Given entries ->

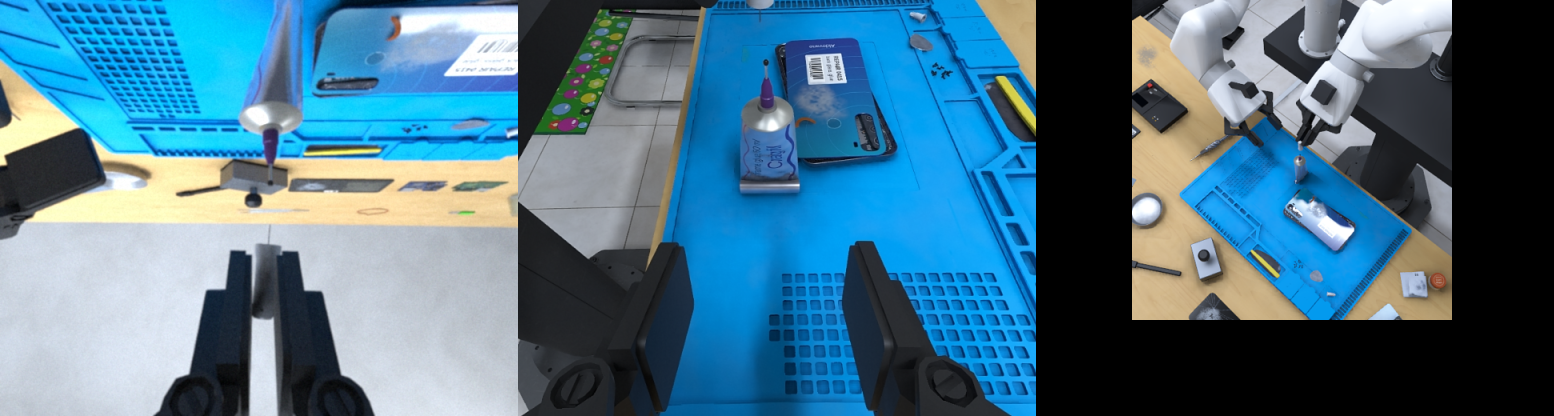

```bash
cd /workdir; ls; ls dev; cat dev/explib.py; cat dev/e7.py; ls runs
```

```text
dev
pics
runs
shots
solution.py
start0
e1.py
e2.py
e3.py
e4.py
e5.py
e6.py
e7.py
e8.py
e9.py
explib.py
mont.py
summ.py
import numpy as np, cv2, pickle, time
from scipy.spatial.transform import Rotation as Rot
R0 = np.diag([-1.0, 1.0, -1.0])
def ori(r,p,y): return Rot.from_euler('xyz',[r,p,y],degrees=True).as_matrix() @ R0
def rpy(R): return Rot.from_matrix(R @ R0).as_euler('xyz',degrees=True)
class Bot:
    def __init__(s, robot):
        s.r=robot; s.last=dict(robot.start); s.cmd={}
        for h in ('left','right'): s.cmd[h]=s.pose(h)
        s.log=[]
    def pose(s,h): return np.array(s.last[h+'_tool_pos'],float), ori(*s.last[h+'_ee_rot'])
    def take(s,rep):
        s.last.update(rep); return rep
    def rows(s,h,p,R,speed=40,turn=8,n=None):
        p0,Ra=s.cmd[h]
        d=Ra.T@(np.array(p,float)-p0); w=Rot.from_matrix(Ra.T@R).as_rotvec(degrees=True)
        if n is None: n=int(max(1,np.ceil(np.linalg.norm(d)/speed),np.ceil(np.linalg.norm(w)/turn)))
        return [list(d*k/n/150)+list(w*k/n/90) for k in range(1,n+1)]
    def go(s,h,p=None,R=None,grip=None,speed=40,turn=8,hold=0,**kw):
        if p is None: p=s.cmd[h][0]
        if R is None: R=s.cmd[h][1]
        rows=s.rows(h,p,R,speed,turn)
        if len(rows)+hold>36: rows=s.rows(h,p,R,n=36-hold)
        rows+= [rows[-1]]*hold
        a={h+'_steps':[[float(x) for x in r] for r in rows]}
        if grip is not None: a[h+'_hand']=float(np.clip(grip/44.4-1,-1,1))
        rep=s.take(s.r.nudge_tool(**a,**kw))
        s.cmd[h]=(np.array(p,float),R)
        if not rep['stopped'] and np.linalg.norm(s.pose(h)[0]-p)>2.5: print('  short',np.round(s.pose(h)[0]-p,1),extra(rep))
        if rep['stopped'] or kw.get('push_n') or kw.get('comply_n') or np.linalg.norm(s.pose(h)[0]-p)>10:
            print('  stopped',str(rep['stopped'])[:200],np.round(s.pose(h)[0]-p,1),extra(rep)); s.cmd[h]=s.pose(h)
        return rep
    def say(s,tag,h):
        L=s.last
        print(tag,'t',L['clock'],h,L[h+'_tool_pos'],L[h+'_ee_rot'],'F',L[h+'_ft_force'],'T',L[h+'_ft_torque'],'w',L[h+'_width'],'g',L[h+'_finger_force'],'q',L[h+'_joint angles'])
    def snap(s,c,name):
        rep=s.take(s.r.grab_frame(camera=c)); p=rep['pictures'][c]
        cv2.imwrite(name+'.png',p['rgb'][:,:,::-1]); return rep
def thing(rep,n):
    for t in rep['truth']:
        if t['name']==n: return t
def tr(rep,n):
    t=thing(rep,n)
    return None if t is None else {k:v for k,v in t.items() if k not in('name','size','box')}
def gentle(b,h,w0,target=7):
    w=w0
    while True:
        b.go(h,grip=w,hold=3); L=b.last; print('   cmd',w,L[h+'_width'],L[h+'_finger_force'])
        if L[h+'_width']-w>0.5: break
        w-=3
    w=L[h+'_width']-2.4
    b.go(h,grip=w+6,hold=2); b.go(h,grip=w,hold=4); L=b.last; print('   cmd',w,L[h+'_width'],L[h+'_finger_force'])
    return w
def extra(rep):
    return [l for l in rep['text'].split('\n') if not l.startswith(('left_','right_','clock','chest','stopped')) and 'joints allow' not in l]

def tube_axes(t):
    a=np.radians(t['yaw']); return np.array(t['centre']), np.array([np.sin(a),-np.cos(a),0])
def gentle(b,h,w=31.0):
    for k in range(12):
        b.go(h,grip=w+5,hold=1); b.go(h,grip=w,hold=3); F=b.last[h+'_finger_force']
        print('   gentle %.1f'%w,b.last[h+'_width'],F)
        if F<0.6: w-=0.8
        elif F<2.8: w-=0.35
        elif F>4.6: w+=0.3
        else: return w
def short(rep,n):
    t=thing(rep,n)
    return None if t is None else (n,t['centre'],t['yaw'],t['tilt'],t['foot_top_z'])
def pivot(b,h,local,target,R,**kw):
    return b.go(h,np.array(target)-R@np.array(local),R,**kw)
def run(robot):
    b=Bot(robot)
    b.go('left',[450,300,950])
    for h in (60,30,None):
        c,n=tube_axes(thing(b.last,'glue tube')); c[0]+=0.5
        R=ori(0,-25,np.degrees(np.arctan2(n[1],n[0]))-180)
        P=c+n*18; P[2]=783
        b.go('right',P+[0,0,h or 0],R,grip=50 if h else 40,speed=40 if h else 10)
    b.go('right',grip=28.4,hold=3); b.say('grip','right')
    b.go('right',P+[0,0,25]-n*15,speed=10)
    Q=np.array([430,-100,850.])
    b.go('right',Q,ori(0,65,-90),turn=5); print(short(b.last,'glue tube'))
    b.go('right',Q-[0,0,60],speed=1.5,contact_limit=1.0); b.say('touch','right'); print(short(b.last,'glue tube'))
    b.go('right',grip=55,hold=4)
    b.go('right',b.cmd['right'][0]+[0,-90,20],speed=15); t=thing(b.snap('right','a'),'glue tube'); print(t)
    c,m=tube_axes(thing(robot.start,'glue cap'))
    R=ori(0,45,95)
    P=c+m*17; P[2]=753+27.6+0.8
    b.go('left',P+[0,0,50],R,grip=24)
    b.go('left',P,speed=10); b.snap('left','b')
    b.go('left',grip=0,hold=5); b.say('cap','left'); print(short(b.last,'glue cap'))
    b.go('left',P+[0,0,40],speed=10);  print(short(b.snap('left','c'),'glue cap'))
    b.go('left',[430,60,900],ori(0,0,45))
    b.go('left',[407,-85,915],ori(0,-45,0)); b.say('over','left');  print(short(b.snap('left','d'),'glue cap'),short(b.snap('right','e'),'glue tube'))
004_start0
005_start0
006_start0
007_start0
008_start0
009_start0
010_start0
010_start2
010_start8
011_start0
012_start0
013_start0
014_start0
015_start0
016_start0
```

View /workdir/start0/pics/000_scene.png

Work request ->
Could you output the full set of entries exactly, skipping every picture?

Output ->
```bash
cd /workdir; ls; ls dev; cat dev/explib.py; cat dev/e7.py; ls runs
```

```text
dev
pics
runs
shots
solution.py
start0
e1.py
e2.py
e3.py
e4.py
e5.py
e6.py
e7.py
e8.py
e9.py
explib.py
mont.py
summ.py
import numpy as np, cv2, pickle, time
from scipy.spatial.transform import Rotation as Rot
R0 = np.diag([-1.0, 1.0, -1.0])
def ori(r,p,y): return Rot.from_euler('xyz',[r,p,y],degrees=True).as_matrix() @ R0
def rpy(R): return Rot.from_matrix(R @ R0).as_euler('xyz',degrees=True)
class Bot:
    def __init__(s, robot):
        s.r=robot; s.last=dict(robot.start); s.cmd={}
        for h in ('left','right'): s.cmd[h]=s.pose(h)
        s.log=[]
    def pose(s,h): return np.array(s.last[h+'_tool_pos'],float), ori(*s.last[h+'_ee_rot'])
    def take(s,rep):
        s.last.update(rep); return rep
    def rows(s,h,p,R,speed=40,turn=8,n=None):
        p0,Ra=s.cmd[h]
        d=Ra.T@(np.array(p,float)-p0); w=Rot.from_matrix(Ra.T@R).as_rotvec(degrees=True)
        if n is None: n=int(max(1,np.ceil(np.linalg.norm(d)/speed),np.ceil(np.linalg.norm(w)/turn)))
        return [list(d*k/n/150)+list(w*k/n/90) for k in range(1,n+1)]
    def go(s,h,p=None,R=None,grip=None,speed=40,turn=8,hold=0,**kw):
        if p is None: p=s.cmd[h][0]
        if R is None: R=s.cmd[h][1]
        rows=s.rows(h,p,R,speed,turn)
        if len(rows)+hold>36: rows=s.rows(h,p,R,n=36-hold)
        rows+= [rows[-1]]*hold
        a={h+'_steps':[[float(x) for x in r] for r in rows]}
        if grip is not None: a[h+'_hand']=float(np.clip(grip/44.4-1,-1,1))
        rep=s.take(s.r.nudge_tool(**a,**kw))
        s.cmd[h]=(np.array(p,float),R)
        if not rep['stopped'] and np.linalg.norm(s.pose(h)[0]-p)>2.5: print('  short',np.round(s.pose(h)[0]-p,1),extra(rep))
        if rep['stopped'] or kw.get('push_n') or kw.get('comply_n') or np.linalg.norm(s.pose(h)[0]-p)>10:
            print('  stopped',str(rep['stopped'])[:200],np.round(s.pose(h)[0]-p,1),extra(rep)); s.cmd[h]=s.pose(h)
        return rep
    def say(s,tag,h):
        L=s.last
        print(tag,'t',L['clock'],h,L[h+'_tool_pos'],L[h+'_ee_rot'],'F',L[h+'_ft_force'],'T',L[h+'_ft_torque'],'w',L[h+'_width'],'g',L[h+'_finger_force'],'q',L[h+'_joint angles'])
    def snap(s,c,name):
        rep=s.take(s.r.grab_frame(camera=c)); p=rep['pictures'][c]
        cv2.imwrite(name+'.png',p['rgb'][:,:,::-1]); return rep
def thing(rep,n):
    for t in rep['truth']:
        if t['name']==n: return t
def tr(rep,n):
    t=thing(rep,n)
    return None if t is None else {k:v for k,v in t.items() if k not in('name','size','box')}
def gentle(b,h,w0,target=7):
    w=w0
    while True:
        b.go(h,grip=w,hold=3); L=b.last; print('   cmd',w,L[h+'_width'],L[h+'_finger_force'])
        if L[h+'_width']-w>0.5: break
        w-=3
    w=L[h+'_width']-2.4
    b.go(h,grip=w+6,hold=2); b.go(h,grip=w,hold=4); L=b.last; print('   cmd',w,L[h+'_width'],L[h+'_finger_force'])
    return w
def extra(rep):
    return [l for l in rep['text'].split('\n') if not l.startswith(('left_','right_','clock','chest','stopped')) and 'joints allow' not in l]

def tube_axes(t):
    a=np.radians(t['yaw']); return np.array(t['centre']), np.array([np.sin(a),-np.cos(a),0])
def gentle(b,h,w=31.0):
    for k in range(12):
        b.go(h,grip=w+5,hold=1); b.go(h,grip=w,hold=3); F=b.last[h+'_finger_force']
        print('   gentle %.1f'%w,b.last[h+'_width'],F)
        if F<0.6: w-=0.8
        elif F<2.8: w-=0.35
        elif F>4.6: w+=0.3
        else: return w
def short(rep,n):
    t=thing(rep,n)
    return None if t is None else (n,t['centre'],t['yaw'],t['tilt'],t['foot_top_z'])
def pivot(b,h,local,target,R,**kw):
    return b.go(h,np.array(target)-R@np.array(local),R,**kw)
def run(robot):
    b=Bot(robot)
    b.go('left',[450,300,950])
    for h in (60,30,None):
        c,n=tube_axes(thing(b.last,'glue tube')); c[0]+=0.5
        R=ori(0,-25,np.degrees(np.arctan2(n[1],n[0]))-180)
        P=c+n*18; P[2]=783
        b.go('right',P+[0,0,h or 0],R,grip=50 if h else 40,speed=40 if h else 10)
    b.go('right',grip=28.4,hold=3); b.say('grip','right')
    b.go('right',P+[0,0,25]-n*15,speed=10)
    Q=np.array([430,-100,850.])
    b.go('right',Q,ori(0,65,-90),turn=5); print(short(b.last,'glue tube'))
    b.go('right',Q-[0,0,60],speed=1.5,contact_limit=1.0); b.say('touch','right'); print(short(b.last,'glue tube'))
    b.go('right',grip=55,hold=4)
    b.go('right',b.cmd['right'][0]+[0,-90,20],speed=15); t=thing(b.snap('right','a'),'glue tube'); print(t)
    c,m=tube_axes(thing(robot.start,'glue cap'))
    R=ori(0,45,95)
    P=c+m*17; P[2]=753+27.6+0.8
    b.go('left',P+[0,0,50],R,grip=24)
    b.go('left',P,speed=10); b.snap('left','b')
    b.go('left',grip=0,hold=5); b.say('cap','left'); print(short(b.last,'glue cap'))
    b.go('left',P+[0,0,40],speed=10);  print(short(b.snap('left','c'),'glue cap'))
    b.go('left',[430,60,900],ori(0,0,45))
    b.go('left',[407,-85,915],ori(0,-45,0)); b.say('over','left');  print(short(b.snap('left','d'),'glue cap'),short(b.snap('right','e'),'glue tube'))
004_start0
005_start0
006_start0
007_start0
008_start0
009_start0
010_start0
010_start2
010_start8
011_start0
012_start0
013_start0
014_start0
015_start0
016_start0
```

View /workdir/start0/pics/000_scene.png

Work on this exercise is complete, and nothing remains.